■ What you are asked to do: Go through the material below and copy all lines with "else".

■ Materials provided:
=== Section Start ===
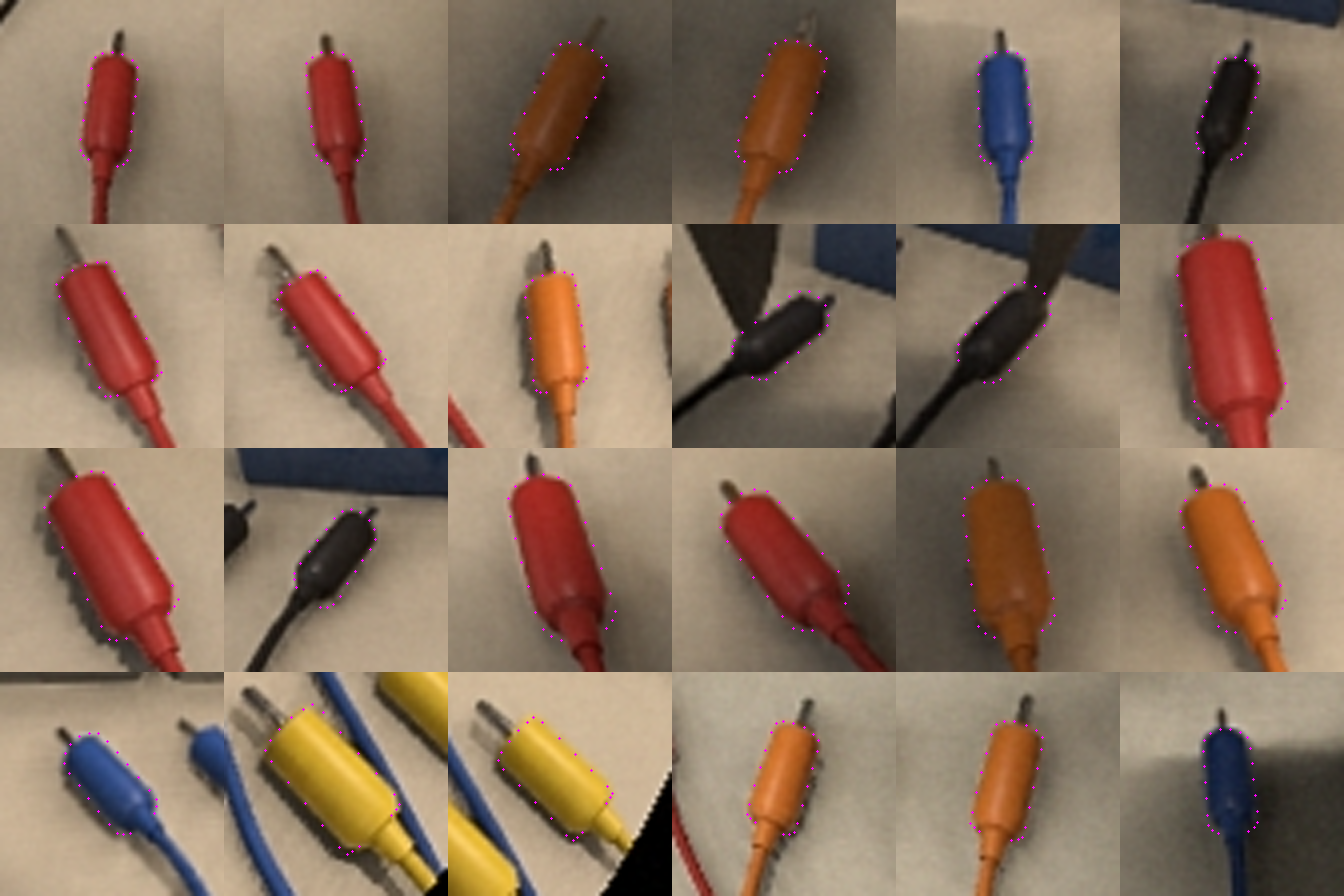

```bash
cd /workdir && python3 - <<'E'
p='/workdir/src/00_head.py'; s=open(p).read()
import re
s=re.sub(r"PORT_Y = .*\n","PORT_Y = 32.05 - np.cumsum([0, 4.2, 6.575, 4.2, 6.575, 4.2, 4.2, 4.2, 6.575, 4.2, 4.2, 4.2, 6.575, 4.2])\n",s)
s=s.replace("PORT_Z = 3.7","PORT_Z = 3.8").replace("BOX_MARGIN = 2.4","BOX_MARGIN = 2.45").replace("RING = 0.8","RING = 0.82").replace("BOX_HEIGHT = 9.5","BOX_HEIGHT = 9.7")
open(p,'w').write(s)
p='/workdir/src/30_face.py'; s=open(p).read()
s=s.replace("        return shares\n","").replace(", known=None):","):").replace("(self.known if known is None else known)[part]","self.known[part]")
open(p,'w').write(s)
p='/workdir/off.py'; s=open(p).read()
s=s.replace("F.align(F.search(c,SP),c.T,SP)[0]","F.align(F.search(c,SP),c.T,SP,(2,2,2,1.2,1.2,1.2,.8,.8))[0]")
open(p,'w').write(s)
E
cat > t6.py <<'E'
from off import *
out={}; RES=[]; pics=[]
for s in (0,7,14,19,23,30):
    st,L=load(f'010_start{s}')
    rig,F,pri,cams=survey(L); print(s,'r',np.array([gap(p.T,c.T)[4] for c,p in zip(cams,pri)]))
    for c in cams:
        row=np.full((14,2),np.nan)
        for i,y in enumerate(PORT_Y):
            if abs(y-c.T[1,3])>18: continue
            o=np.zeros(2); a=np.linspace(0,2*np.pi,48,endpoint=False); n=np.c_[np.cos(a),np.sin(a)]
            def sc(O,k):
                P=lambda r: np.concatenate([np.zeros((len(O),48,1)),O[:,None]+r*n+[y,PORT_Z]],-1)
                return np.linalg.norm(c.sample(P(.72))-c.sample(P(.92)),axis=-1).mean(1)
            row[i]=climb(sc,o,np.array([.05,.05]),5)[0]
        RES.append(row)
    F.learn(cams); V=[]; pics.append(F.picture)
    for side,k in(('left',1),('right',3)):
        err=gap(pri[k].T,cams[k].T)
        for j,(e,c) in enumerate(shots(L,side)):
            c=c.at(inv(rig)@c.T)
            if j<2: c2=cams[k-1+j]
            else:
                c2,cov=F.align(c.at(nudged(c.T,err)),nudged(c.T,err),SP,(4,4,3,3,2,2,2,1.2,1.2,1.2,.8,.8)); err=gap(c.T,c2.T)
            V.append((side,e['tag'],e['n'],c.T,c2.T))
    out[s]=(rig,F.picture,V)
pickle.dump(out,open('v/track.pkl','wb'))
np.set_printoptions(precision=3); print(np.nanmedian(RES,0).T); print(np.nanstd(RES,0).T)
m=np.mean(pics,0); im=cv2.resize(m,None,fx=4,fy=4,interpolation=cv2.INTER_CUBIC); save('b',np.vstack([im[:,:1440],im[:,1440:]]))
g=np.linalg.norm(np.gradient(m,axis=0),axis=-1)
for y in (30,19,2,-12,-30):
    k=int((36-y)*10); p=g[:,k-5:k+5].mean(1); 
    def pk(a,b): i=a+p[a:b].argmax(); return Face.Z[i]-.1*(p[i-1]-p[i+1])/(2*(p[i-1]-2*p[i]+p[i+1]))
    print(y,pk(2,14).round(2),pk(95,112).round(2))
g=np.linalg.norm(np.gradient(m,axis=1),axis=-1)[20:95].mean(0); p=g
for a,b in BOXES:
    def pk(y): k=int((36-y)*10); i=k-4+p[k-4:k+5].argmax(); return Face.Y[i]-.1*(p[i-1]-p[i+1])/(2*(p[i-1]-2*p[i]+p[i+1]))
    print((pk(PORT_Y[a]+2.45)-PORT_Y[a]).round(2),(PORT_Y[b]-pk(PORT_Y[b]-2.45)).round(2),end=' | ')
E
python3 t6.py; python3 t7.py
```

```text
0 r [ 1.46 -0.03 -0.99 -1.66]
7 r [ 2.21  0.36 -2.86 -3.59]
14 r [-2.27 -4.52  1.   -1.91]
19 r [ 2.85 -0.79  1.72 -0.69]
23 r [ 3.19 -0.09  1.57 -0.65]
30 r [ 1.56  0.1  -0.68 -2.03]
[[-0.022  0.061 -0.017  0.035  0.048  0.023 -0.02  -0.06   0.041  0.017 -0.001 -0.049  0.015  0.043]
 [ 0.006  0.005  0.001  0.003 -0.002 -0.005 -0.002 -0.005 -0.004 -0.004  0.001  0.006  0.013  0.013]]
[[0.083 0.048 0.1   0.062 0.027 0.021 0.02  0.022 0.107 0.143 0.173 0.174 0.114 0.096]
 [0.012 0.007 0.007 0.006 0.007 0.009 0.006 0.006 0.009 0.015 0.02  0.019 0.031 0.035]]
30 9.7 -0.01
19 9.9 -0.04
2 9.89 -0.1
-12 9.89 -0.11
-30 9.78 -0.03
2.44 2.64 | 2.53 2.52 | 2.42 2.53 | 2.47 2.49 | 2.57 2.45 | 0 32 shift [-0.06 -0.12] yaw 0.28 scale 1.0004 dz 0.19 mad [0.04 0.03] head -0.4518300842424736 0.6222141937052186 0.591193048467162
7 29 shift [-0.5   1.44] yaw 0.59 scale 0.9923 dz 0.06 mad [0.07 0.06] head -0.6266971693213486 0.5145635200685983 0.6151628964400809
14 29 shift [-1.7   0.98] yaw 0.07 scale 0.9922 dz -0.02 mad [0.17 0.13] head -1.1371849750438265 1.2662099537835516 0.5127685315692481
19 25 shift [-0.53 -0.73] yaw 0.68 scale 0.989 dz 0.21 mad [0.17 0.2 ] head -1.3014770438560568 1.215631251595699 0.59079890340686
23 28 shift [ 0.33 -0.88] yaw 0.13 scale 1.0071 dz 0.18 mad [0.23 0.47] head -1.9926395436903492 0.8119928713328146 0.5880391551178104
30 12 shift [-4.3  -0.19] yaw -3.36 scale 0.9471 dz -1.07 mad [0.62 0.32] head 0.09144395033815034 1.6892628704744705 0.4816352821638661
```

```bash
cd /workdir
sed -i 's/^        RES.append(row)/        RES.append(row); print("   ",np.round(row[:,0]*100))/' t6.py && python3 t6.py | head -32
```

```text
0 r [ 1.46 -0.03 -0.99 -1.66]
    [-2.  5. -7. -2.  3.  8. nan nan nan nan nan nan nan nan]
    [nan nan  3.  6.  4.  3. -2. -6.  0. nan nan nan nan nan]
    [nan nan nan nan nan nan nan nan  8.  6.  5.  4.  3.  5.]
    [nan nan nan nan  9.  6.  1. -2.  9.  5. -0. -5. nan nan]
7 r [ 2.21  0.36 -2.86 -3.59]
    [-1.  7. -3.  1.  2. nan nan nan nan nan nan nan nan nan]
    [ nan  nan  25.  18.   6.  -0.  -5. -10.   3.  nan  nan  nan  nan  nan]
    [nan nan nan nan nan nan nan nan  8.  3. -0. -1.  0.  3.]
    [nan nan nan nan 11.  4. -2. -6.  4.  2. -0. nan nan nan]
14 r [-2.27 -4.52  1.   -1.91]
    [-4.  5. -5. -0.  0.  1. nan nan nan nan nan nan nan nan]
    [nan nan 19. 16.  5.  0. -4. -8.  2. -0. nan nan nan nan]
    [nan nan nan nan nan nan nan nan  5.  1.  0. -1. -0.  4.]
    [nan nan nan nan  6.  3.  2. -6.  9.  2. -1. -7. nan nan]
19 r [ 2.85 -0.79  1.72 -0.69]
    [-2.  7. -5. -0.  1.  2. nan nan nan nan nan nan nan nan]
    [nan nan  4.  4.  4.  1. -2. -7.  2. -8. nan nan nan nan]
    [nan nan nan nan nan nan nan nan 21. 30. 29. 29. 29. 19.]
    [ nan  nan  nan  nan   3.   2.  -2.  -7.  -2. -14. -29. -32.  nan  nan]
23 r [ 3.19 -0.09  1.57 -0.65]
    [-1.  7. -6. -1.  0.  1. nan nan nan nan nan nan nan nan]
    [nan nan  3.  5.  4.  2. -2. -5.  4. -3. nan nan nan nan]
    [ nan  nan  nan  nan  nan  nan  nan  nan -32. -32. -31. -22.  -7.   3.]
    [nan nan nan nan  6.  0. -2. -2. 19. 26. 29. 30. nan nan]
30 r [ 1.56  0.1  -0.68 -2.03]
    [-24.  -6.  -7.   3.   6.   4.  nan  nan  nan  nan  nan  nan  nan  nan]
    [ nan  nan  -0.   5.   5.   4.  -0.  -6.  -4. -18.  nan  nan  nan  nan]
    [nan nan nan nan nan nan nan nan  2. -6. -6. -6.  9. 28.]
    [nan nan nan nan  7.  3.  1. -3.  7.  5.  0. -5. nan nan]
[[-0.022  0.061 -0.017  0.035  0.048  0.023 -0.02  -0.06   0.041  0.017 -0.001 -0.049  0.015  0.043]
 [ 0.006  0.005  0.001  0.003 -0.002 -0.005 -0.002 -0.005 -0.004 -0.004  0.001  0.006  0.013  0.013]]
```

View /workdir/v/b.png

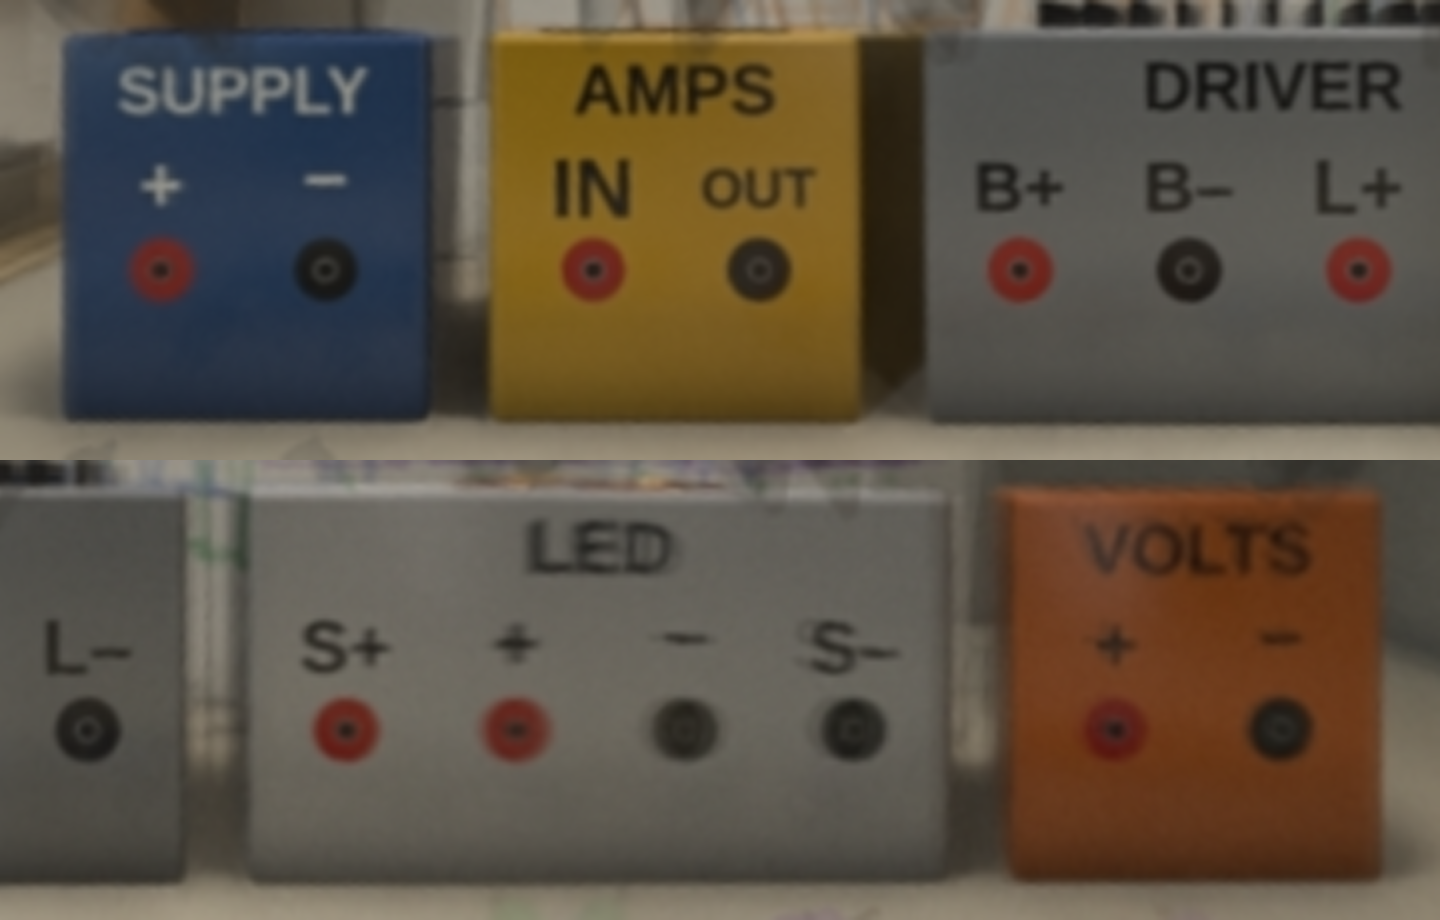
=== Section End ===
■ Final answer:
s=s.replace("        return shares\n","").replace(", known=None):","):").replace("(self.known if known is None else known)[part]","self.known[part]")
            else:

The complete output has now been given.